Polycythaemia
Introduction
In simple terms, polycythaemia (or erythrocytosis) means an increase in red cell count, haemoglobin and packed cell volume (PCV) above the normally accepted levels. Polycythaemia due to an absolute increase in red cell mass may occur as a myeloproliferative neoplasm (polycythaemia vera (PV) ) or secondary to hypoxia or an abnormal focus of erythropoietin secretion. In ‘apparent polycythaemia’ the raised haemoglobin and PCV are not accompanied by a significantly raised red cell mass; usually the plasma volume is relatively reduced (Fig 32.1).
Fig 32.1 Red cell mass and plasma volume in normality, true polycythaemia and apparent polycythaemia.
(a) Normal red cell mass (RCM) and plasma volume (PV). (b) True polycythaemia: there is a significant increase in RCM and total blood volume. (c) Apparent polycythaemia: RCM and PV are at the upper and lower limits of the normal range with a resultant increased haematocrit.

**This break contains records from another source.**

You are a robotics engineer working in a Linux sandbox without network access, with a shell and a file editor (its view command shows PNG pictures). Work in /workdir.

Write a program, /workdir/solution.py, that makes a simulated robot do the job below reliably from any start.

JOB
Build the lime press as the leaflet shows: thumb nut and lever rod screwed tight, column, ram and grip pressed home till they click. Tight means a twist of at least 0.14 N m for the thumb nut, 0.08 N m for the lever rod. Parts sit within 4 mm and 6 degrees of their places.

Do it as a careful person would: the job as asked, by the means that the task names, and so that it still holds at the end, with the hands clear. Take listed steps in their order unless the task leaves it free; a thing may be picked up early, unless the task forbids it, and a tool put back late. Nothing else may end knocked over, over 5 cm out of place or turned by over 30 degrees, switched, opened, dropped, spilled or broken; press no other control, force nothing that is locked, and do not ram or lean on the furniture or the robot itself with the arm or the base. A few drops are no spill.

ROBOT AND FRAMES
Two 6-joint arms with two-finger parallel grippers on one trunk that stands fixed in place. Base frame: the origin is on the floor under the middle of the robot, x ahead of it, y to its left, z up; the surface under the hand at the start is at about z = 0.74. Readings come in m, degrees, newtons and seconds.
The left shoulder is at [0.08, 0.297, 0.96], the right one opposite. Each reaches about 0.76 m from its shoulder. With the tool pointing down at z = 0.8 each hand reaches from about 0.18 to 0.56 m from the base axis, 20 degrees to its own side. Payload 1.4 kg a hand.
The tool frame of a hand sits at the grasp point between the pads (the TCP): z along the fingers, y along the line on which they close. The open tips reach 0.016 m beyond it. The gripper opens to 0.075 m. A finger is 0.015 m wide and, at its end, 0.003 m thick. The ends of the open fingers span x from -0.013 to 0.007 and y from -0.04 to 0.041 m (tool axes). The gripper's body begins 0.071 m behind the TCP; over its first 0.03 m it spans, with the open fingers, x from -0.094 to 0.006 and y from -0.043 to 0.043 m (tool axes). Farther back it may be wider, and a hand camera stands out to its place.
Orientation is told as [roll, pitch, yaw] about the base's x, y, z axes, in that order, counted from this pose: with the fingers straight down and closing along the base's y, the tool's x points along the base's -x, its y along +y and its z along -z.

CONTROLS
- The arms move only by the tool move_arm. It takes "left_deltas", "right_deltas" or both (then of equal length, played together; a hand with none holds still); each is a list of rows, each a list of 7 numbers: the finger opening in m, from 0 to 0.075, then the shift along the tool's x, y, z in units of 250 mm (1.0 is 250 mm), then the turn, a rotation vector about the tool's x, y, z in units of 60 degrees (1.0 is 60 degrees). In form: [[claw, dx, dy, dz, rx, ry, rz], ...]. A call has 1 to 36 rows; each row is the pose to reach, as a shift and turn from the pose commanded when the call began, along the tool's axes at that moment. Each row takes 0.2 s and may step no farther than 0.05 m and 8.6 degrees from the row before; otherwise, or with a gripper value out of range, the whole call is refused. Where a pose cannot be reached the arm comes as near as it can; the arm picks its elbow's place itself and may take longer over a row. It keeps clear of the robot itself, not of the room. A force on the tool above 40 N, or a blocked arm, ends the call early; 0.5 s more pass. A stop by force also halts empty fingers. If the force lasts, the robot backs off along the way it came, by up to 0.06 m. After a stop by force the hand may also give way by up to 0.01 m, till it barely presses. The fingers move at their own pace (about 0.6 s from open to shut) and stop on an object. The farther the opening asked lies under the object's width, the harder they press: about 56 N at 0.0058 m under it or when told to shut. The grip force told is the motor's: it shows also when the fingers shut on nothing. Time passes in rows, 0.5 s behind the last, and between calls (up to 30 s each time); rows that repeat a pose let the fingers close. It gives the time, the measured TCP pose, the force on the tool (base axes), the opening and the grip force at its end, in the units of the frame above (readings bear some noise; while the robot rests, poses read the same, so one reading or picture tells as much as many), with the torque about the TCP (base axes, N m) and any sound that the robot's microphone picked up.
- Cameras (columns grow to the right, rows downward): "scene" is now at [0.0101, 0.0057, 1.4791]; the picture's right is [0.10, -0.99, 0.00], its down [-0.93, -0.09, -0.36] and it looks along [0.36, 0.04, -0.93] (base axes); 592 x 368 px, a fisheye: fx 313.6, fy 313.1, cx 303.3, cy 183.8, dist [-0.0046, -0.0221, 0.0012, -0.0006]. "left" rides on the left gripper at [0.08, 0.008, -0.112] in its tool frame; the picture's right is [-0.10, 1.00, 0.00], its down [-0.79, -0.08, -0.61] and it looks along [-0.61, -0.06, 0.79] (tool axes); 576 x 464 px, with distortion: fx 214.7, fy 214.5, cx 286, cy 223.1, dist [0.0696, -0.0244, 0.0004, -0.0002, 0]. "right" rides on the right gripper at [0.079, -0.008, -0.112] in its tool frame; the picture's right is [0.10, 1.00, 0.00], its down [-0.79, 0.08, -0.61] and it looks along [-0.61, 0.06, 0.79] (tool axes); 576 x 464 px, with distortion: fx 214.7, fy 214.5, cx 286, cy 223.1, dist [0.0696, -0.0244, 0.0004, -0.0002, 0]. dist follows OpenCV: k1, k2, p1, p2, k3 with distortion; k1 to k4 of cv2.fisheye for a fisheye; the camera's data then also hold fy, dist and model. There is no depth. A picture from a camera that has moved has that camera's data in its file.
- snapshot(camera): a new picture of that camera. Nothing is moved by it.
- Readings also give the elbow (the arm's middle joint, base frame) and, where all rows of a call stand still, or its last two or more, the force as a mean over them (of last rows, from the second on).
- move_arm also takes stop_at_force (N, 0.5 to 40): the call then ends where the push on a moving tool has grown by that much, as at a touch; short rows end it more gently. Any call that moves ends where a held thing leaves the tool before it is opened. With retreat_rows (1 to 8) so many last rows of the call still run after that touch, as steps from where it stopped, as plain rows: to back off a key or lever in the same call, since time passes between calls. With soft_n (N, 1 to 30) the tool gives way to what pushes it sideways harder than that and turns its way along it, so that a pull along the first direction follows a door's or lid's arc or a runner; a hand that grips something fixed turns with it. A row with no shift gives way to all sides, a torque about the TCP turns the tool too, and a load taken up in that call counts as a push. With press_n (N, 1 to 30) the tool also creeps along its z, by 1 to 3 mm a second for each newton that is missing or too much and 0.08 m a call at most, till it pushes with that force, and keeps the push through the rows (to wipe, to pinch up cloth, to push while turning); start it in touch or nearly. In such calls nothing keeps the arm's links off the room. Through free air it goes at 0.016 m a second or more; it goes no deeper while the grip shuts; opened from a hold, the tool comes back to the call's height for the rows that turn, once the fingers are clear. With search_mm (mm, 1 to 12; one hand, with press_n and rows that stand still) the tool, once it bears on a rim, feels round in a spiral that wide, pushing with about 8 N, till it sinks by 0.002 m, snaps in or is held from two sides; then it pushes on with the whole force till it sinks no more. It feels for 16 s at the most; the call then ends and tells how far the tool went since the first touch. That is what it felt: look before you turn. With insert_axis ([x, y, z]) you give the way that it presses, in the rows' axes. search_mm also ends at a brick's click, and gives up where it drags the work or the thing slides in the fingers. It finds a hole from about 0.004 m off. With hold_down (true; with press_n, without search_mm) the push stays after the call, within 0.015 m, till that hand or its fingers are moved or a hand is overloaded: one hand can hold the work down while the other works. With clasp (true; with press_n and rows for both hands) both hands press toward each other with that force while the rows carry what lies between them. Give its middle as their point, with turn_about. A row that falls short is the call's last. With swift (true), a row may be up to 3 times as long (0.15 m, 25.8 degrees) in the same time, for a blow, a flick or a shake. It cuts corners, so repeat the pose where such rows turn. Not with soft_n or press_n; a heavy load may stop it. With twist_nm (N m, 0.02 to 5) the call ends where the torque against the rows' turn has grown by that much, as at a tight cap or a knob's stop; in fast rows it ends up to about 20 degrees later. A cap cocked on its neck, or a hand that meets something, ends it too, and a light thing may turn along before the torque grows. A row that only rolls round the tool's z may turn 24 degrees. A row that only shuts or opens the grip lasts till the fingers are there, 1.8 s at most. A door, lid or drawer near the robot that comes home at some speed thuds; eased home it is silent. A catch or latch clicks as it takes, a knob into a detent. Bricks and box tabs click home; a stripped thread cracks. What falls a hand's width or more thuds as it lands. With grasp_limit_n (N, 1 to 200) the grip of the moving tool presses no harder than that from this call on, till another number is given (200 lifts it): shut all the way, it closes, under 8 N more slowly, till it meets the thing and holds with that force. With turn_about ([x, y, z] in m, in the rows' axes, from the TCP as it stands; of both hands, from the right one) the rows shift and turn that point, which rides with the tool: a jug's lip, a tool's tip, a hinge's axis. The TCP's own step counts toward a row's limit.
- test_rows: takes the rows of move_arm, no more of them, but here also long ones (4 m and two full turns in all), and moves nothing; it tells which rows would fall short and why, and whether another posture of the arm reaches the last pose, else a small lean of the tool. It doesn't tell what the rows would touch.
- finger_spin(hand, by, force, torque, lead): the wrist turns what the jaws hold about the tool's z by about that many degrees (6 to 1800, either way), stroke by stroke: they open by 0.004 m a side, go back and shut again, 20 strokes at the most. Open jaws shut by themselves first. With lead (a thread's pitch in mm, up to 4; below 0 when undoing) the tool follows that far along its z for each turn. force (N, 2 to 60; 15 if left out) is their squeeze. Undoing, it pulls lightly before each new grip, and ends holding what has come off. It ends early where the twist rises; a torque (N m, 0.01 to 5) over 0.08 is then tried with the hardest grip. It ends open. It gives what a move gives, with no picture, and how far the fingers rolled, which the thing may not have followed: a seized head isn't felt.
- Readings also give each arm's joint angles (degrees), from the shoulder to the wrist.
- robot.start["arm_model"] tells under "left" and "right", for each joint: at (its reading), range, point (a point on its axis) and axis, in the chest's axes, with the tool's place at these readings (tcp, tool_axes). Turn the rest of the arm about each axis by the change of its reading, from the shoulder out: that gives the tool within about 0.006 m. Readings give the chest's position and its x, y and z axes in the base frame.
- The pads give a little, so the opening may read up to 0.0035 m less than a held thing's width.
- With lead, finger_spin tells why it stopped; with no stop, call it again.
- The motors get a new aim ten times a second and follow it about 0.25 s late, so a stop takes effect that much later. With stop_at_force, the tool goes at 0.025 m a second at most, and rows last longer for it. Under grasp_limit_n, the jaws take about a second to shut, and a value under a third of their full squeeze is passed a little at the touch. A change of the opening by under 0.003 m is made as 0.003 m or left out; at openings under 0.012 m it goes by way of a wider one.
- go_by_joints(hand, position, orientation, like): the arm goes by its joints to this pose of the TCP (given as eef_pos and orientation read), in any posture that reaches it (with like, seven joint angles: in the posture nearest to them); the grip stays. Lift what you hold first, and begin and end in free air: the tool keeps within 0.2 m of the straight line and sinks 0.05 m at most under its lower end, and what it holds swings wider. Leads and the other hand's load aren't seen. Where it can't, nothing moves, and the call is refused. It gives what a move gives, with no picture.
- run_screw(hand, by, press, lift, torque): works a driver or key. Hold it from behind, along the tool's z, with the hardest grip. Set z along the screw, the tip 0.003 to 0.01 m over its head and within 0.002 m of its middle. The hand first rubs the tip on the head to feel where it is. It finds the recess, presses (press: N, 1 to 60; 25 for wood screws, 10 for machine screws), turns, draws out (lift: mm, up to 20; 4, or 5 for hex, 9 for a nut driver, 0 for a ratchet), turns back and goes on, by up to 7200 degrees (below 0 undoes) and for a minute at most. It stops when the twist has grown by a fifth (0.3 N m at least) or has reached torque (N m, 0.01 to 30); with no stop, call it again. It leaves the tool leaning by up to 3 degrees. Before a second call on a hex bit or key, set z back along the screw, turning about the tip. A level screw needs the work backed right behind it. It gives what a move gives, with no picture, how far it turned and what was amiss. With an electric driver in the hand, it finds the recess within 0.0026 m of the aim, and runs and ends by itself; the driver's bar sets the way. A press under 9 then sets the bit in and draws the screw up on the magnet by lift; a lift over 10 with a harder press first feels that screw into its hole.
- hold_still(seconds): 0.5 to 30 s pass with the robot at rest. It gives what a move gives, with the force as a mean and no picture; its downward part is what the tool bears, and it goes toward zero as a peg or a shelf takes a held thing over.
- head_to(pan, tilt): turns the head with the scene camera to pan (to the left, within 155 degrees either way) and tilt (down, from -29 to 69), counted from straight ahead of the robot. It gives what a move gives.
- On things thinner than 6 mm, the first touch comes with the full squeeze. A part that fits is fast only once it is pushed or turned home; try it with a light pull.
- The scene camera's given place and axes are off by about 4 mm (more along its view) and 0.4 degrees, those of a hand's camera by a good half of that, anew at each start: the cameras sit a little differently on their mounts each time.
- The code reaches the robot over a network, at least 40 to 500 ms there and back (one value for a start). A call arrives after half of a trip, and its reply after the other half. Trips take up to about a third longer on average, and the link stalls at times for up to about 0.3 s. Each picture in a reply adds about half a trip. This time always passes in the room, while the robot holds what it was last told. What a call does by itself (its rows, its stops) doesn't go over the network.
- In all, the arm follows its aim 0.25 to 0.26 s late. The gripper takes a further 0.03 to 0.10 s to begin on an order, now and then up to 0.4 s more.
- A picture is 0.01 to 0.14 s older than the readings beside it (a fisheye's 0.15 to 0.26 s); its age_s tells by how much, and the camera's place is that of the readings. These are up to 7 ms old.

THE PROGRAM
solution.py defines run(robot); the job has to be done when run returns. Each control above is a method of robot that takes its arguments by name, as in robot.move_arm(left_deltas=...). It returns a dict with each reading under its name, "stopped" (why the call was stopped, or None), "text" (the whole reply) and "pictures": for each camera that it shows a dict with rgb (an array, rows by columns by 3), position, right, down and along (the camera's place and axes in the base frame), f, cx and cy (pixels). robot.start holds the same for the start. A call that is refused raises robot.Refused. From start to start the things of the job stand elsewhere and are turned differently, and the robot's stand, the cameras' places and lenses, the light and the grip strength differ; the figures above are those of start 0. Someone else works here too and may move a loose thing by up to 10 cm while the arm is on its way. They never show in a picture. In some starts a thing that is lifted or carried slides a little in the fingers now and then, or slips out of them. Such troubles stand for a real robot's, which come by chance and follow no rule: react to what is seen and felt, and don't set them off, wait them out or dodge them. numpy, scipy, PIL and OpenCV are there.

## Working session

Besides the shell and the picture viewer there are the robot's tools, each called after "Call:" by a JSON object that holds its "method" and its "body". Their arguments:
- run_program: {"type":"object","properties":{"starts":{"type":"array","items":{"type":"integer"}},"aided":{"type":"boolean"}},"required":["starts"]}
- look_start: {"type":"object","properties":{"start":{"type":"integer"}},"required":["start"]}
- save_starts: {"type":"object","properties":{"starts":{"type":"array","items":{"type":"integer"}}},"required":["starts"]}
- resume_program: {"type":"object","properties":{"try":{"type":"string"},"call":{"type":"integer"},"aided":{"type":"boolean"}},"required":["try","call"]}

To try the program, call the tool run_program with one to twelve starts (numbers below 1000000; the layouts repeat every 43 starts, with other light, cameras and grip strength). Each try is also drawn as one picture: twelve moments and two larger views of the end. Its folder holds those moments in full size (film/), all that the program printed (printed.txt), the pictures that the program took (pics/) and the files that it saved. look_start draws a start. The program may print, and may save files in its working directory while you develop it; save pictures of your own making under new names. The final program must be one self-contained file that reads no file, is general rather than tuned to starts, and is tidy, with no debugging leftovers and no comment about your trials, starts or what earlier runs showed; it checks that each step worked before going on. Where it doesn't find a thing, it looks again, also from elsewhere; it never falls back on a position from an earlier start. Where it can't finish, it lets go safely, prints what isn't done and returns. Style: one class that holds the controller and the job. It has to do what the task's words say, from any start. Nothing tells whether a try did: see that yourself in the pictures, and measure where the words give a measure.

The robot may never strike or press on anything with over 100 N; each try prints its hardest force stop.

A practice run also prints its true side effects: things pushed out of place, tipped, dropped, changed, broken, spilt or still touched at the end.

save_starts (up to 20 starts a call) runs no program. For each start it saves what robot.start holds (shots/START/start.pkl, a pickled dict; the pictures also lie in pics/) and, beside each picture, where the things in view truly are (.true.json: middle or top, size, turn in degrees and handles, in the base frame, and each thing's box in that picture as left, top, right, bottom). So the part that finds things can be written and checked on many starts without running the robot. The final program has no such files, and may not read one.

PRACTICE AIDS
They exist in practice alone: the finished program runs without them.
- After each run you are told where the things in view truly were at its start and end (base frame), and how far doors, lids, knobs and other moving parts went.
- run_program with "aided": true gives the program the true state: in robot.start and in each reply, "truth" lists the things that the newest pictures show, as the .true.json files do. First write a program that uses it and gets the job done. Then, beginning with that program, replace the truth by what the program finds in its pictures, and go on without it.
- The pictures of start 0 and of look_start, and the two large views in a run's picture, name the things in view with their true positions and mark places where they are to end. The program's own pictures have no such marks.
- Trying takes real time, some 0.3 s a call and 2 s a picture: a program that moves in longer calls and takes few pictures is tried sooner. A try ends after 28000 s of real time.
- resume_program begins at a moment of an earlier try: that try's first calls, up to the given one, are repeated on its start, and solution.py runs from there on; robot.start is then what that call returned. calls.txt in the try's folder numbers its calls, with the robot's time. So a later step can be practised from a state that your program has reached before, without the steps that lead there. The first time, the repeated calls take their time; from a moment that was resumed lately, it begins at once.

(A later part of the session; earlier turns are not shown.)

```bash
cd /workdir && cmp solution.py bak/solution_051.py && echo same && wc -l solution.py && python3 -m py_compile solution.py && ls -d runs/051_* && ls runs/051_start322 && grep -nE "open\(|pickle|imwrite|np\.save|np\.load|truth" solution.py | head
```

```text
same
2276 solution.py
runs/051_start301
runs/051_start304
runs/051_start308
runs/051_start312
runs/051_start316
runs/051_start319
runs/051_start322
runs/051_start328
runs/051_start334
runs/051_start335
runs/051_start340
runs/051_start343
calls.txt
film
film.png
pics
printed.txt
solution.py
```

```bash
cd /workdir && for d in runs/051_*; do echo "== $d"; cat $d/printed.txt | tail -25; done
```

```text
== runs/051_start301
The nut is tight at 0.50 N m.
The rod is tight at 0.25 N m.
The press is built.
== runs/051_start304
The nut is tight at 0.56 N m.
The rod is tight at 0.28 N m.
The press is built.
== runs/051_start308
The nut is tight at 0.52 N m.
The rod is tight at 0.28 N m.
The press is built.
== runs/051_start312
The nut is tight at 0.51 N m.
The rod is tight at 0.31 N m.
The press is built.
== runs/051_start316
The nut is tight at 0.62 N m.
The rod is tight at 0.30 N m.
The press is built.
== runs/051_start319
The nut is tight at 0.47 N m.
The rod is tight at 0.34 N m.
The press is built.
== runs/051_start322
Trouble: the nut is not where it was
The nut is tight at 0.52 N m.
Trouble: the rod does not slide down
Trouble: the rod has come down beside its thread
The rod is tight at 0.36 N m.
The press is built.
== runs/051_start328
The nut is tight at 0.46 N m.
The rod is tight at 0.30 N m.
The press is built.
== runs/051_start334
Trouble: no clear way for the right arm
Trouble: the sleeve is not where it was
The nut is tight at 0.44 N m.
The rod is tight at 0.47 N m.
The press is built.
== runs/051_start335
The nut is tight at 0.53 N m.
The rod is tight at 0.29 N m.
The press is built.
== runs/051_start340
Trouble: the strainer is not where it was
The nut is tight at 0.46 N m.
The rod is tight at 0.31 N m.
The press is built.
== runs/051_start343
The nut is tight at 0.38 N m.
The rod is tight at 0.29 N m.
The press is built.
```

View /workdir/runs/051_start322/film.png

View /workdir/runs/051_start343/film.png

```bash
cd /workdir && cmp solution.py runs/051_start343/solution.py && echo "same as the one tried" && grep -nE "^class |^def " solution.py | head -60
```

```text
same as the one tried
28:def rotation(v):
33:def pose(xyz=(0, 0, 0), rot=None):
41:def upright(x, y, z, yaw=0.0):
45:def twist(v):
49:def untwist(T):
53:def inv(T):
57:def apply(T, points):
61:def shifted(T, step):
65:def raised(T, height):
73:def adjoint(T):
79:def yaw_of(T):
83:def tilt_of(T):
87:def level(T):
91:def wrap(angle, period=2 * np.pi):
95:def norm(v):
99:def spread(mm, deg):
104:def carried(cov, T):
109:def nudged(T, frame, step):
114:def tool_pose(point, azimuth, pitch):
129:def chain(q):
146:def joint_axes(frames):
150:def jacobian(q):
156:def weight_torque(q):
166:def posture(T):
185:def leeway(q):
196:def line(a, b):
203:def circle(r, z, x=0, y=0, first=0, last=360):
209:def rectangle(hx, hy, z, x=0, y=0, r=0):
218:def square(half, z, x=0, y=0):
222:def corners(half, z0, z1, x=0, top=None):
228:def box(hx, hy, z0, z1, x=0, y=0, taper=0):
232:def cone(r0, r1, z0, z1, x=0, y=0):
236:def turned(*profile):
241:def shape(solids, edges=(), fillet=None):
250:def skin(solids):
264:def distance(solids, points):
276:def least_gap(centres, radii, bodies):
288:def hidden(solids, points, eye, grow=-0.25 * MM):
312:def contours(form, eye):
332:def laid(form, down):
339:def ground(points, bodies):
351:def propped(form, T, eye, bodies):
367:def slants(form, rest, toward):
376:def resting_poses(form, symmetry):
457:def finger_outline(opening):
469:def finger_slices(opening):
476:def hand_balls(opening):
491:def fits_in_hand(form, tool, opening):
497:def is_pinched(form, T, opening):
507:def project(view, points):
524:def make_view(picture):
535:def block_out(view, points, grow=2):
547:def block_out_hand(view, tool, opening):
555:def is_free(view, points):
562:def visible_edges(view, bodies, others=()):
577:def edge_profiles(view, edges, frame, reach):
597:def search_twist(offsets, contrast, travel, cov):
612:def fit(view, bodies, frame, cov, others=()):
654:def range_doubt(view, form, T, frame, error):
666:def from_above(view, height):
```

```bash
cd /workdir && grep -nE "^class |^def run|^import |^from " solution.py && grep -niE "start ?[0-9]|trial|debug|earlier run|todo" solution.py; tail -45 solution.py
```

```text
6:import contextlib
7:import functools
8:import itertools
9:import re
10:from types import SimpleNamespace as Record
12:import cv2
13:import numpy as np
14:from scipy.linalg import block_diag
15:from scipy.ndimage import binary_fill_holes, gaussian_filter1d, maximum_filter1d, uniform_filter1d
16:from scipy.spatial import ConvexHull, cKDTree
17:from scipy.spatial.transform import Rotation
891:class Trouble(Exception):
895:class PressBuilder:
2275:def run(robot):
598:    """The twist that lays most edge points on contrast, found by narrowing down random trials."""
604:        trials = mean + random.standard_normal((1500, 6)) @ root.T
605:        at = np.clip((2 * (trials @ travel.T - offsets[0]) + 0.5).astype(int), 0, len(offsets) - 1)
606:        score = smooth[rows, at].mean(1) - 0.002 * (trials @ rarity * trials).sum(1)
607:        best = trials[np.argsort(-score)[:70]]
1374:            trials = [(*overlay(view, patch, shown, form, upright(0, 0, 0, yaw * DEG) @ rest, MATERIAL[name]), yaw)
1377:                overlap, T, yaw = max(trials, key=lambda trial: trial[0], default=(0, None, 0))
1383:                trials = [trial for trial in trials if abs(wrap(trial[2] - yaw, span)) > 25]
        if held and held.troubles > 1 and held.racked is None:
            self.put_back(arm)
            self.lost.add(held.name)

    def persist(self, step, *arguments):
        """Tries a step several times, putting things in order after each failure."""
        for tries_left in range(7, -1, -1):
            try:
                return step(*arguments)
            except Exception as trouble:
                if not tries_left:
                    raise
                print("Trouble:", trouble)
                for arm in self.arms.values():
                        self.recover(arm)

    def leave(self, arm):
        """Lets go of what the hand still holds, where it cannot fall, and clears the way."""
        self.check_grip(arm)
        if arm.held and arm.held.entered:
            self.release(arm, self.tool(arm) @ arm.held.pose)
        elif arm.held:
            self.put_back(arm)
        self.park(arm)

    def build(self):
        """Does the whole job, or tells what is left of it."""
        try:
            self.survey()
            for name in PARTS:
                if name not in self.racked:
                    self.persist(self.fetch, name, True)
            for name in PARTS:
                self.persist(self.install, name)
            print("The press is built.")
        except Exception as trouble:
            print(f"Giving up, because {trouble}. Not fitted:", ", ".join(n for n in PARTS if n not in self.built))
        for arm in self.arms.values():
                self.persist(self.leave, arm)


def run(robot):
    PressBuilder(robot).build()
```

An approach to the patient with polycythaemia
The initial decision to investigate further is taken on the basis of a persisting raised PCV (haematocrit) or haemoglobin level. If true polycythaemia is confirmed by measurement of red cell mass and plasma volume then the next step is to determine whether this is primary or secondary. The full sequence of investigations is not required in all cases. For example, in a patient with known respiratory disease causing chronic hypoxia, a degree of polycythaemia is predictable and does not require investigation (Fig 32.2).
Clinical syndromes
Clinical features. The raised red cell mass and total blood volume with associated hyperviscosity causes the symptoms and signs of the disease. Common complaints include headaches, dizziness, lethargy, sweating and pruritus (the latter particularly after a hot bath). Most importantly, there is an increased risk of arterial and venous thrombosis, particularly strokes. Paradoxically, a combination of hyperviscosity and platelet dysfunction may cause a bleeding tendency. The increased cell turnover can lead to gout (Fig 32.3). Patients are characteristically plethoric and may have rosacea (Fig 32.4). Palpable splenomegaly may be present.